Cody Smith is the Intersex Project Worker at A Gender Agenda. Photos: Supplied.

Pride Month is about many things. It’s a time to reflect on the myriad challenges the LGBTIQ+ community has faced – and continues to face – around the world, a time to celebrate diversity and love, and an opportunity to educate, acknowledge, and grow.

But while Pride flags are raised skyward and traffic signals reflect the uniquely diverse community of Canberra, a marginalised group of individuals often get swept to the sidelines of the conversation. A group whose struggles still reflect the desperate need for enlightened discussion and cultural, social, and legislative reform.

“Most people assume that identifying as intersex is the same as identifying as transgender, and that often conflates the issues,” Cody Smith says. Cody is the Intersex Project Worker at A Gender Agenda, an organisation committed to progressing the rights of Intersex, Trans, and gender-diverse people.

For the past two years, Cody has run an intersex peer support program that provides specialised knowledge and resources on a one-on-one basis, but that program has recently lost its funding.

“The Intersex Project worker position is one of only a few paid positions in Australia, and was originally funded by the Canberra LGBTIQ Community Consortium (the Consortium),” Sel Cooper, executive director of AGA said.

“However, the Consortium’s work finalised early this year, ending the funding for the position.

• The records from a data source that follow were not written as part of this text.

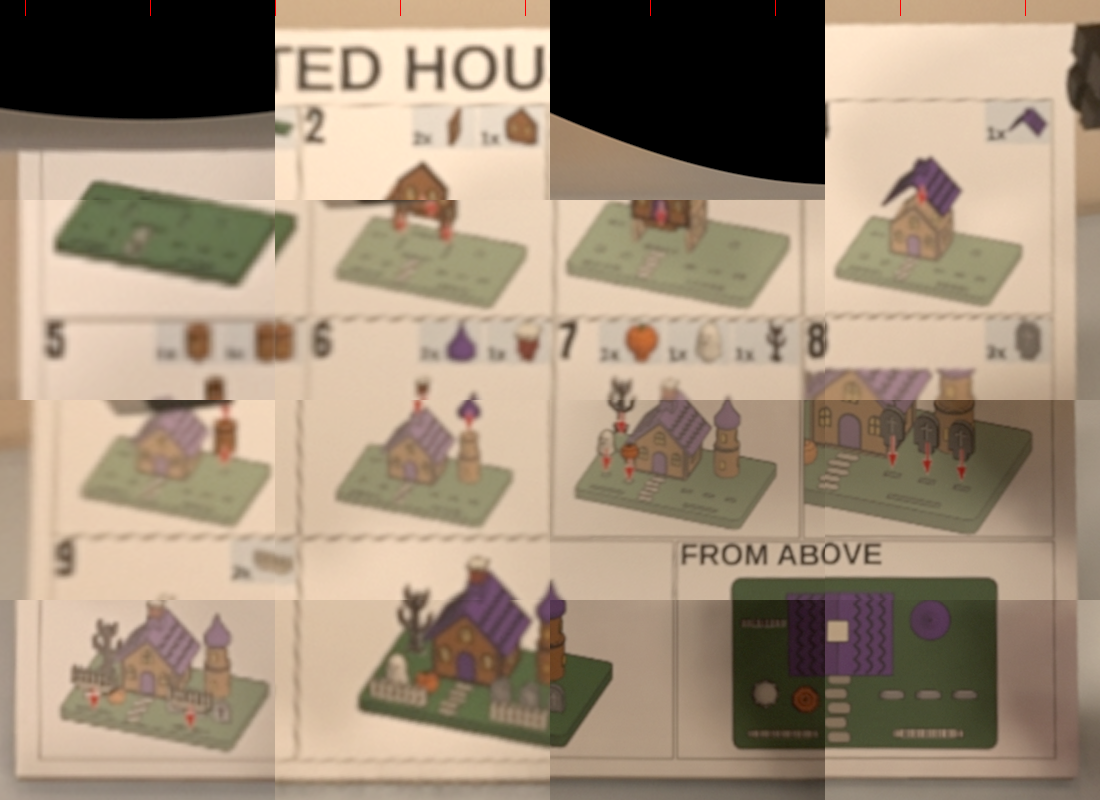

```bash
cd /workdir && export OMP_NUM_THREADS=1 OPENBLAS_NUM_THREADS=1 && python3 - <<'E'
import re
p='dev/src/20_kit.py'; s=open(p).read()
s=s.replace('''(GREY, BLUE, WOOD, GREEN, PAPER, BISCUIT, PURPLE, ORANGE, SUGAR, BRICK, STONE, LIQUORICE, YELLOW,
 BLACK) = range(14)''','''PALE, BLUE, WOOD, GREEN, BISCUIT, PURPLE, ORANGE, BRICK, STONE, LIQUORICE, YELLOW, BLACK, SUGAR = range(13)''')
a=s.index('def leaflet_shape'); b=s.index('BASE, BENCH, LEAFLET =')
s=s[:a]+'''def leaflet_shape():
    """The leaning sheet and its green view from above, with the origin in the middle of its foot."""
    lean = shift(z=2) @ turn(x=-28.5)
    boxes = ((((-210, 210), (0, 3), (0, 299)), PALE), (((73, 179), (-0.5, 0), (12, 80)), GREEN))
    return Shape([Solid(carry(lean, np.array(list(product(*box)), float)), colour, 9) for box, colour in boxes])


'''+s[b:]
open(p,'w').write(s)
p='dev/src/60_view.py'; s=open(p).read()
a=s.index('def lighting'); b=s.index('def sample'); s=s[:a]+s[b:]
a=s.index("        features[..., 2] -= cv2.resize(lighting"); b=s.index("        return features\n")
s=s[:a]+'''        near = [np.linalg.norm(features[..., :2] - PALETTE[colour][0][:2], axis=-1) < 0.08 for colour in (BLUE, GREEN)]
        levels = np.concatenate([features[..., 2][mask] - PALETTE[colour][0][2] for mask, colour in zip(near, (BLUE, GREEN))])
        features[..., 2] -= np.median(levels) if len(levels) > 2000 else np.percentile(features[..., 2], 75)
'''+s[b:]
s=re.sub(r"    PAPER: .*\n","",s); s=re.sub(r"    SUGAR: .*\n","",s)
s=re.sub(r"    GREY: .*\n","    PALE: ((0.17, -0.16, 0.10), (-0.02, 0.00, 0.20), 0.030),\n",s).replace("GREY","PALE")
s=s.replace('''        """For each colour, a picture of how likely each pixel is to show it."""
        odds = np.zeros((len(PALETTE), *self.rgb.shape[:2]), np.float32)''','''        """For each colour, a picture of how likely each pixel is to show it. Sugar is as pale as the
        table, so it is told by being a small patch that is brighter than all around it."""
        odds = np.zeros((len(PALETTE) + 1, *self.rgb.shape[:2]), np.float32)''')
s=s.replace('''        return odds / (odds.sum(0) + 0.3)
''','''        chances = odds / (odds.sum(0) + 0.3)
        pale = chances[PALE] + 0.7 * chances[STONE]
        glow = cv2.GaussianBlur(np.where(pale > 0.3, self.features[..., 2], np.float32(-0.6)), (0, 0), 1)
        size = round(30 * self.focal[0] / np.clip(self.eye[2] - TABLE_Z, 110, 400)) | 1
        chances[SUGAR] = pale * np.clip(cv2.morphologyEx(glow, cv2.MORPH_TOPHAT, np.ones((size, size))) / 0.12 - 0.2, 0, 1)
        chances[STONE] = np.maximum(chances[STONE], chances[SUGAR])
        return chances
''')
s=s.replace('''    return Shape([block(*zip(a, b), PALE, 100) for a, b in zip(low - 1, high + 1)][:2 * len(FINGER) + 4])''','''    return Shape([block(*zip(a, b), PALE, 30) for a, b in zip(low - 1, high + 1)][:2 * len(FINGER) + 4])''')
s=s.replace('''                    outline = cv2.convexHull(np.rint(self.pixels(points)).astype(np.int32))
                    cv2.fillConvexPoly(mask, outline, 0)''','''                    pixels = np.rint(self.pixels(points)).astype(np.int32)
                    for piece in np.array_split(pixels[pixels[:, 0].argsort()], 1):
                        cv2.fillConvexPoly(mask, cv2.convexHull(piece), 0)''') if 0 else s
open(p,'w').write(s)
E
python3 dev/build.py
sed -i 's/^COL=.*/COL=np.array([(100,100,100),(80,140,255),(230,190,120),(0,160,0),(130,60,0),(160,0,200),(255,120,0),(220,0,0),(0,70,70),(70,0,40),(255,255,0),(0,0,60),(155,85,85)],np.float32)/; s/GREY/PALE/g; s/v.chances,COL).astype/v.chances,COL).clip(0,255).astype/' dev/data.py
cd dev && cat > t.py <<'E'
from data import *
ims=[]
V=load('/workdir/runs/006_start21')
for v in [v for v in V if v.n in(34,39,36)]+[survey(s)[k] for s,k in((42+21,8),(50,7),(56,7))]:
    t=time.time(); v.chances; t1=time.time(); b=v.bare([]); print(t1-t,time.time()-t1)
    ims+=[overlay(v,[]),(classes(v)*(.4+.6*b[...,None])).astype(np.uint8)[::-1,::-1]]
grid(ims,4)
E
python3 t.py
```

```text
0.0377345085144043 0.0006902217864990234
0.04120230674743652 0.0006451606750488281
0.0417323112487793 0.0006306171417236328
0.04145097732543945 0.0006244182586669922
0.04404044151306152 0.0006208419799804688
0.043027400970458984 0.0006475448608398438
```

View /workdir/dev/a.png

“AGA has been able to commit finances to the role until December 2019, in the hope to secure further funding for the role.”

However, they are confident they will still be able to manage peer support services for intersex people, and continue to encourage contact.

“I found out I was intersex when I was seventeen years old,” Cody said. “That’s when my parents decided to tell me. My doctor at the time described me as a one-in-a-million case. It took almost ten years before I met another intersex person.”

Intersex people are individuals born with physical sex characteristics that don’t fit the normative medical descriptions of male or female bodies. As an umbrella term, this includes over 40 different intersex variations, spanning anatomical variations, variations in reproductive organs, and even hormonal and chromosomal patterns.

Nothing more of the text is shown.